The rca_ key lives in GitHub Secrets and is reused across every workflow run. If it were used directly for sync calls, a leaked key would give an attacker the ability to sync arbitrary proxy routes indefinitely until you notice and revoke it.

The rds_ token is created fresh each run and expires in 15 minutes regardless. An attacker who intercepts one (for example from a workflow log with set -x) can only affect the specific Applications in that session, and only until the token expires. By the time you see the log, the token is likely already expired.

external_deploy is an allowed operation on an Automation Key, similar to exec or deploy. It grants the key permission to:

  1. Create deploy sessions (POST /external-deploy/session).
  2. Revoke deploy sessions (DELETE /external-deploy/session/{session_id}).

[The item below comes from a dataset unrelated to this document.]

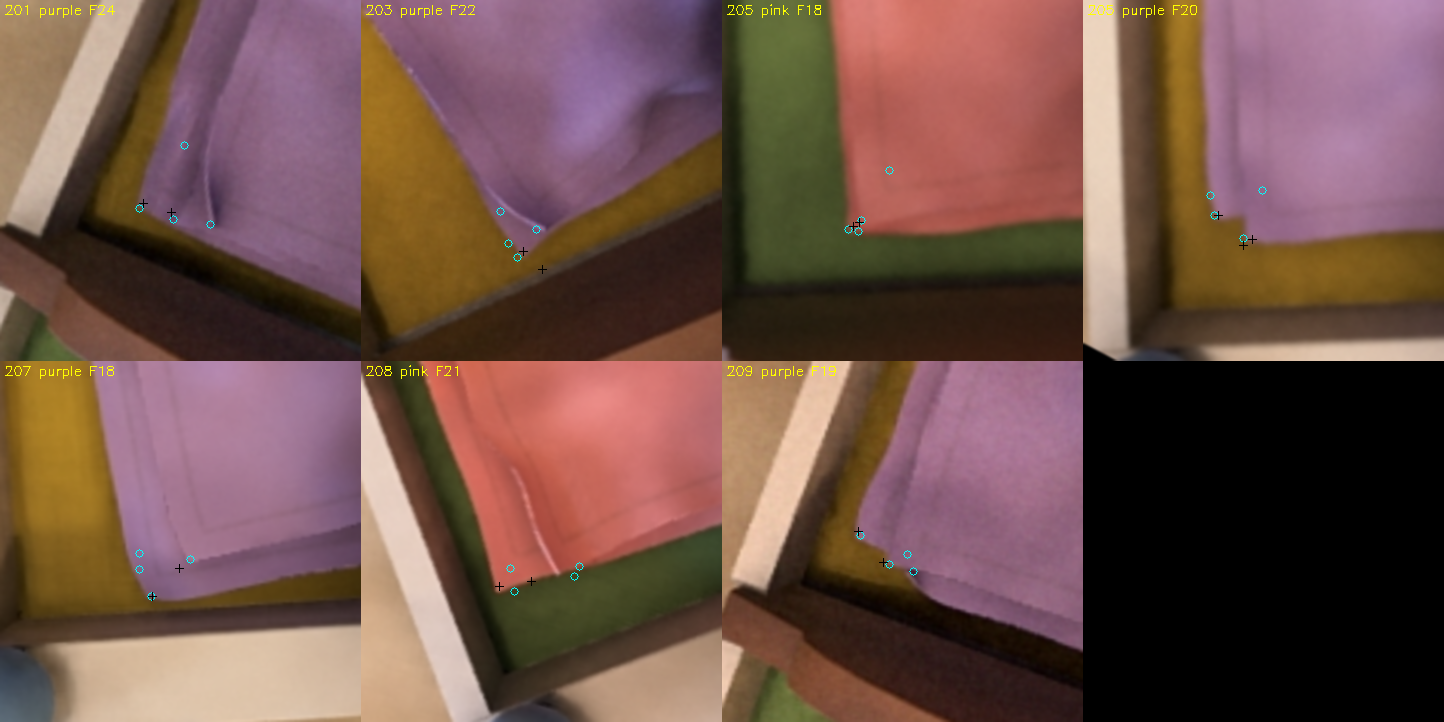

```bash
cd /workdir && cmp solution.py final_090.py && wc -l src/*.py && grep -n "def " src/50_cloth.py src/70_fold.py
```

It does not grant permission to execute commands, restart containers, or perform any other server operation. A key with only external_deploy can do nothing other than open and close deploy sessions.

To add external_deploy to an existing key, go to API Keys > Automation Keys in the dashboard, click the key, and add external_deploy to Allowed Operations.

Automation Keys support an IP allowlist. For workflows running on GitHub-hosted runners, you can restrict the key to GitHub’s runner IP ranges (the actions key in that response). This prevents the key from being usable from any other network even if it leaks.

Session tokens (rds_) inherit the IP restriction of the rca_ key that created them. If the originating key has an IP allowlist, the session token is only valid from those same IPs.

TokenExpiryRevocation
rca_ automation keyConfigurable (30 days, 90 days, 1 year, or Never)Dashboard: API Keys page, revoke button
rds_ session token~15 minutes (hard limit)DELETE /external-deploy/session/{session_id} using either the rca_ key or the rds_ token itself

The GitHub Action calls DELETE /external-deploy/session/{session_id} automatically at the end of the workflow job (success or failure) to revoke the session immediately rather than waiting for it to expire.

If a session token appears in a workflow log, a debug trace, or any other output:

  1. The blast radius is limited to the Applications in that session — an attacker cannot route arbitrary domains.
  2. The token expires in at most 15 minutes from creation, often sooner by the time you notice.
  3. If you see a leaked token before it expires, call DELETE /external-deploy/session/{session_id} with your rca_ key to revoke it immediately:
Terminal window
curl -X DELETE https://api.reoclo.com/external-deploy/session/SESSION_ID \
-H "Authorization: Bearer rca_example_DO_NOT_USE_xxxxxxxxxxxxxx"

You do not need to rotate the rca_ key unless it was also exposed.

There is no in-place rotation. To rotate an rca_ key:

  1. Create a new Automation Key with the same settings (external_deploy operation, same server scope and IP allowlist).
  2. Update REOCLO_API_KEY in your GitHub repository secrets.
  3. Verify the next workflow run succeeds.
  4. Revoke the old key from the dashboard.
  1. Revoke the key immediately from the API Keys page in the dashboard.
  2. Any active rds_ sessions created with that key become invalid within seconds of revocation — Reoclo propagates key revocations to session validity checks.
  3. Create a replacement key and update your secrets.
  4. Check the Audit Log for any session creations or sync calls made with the compromised key.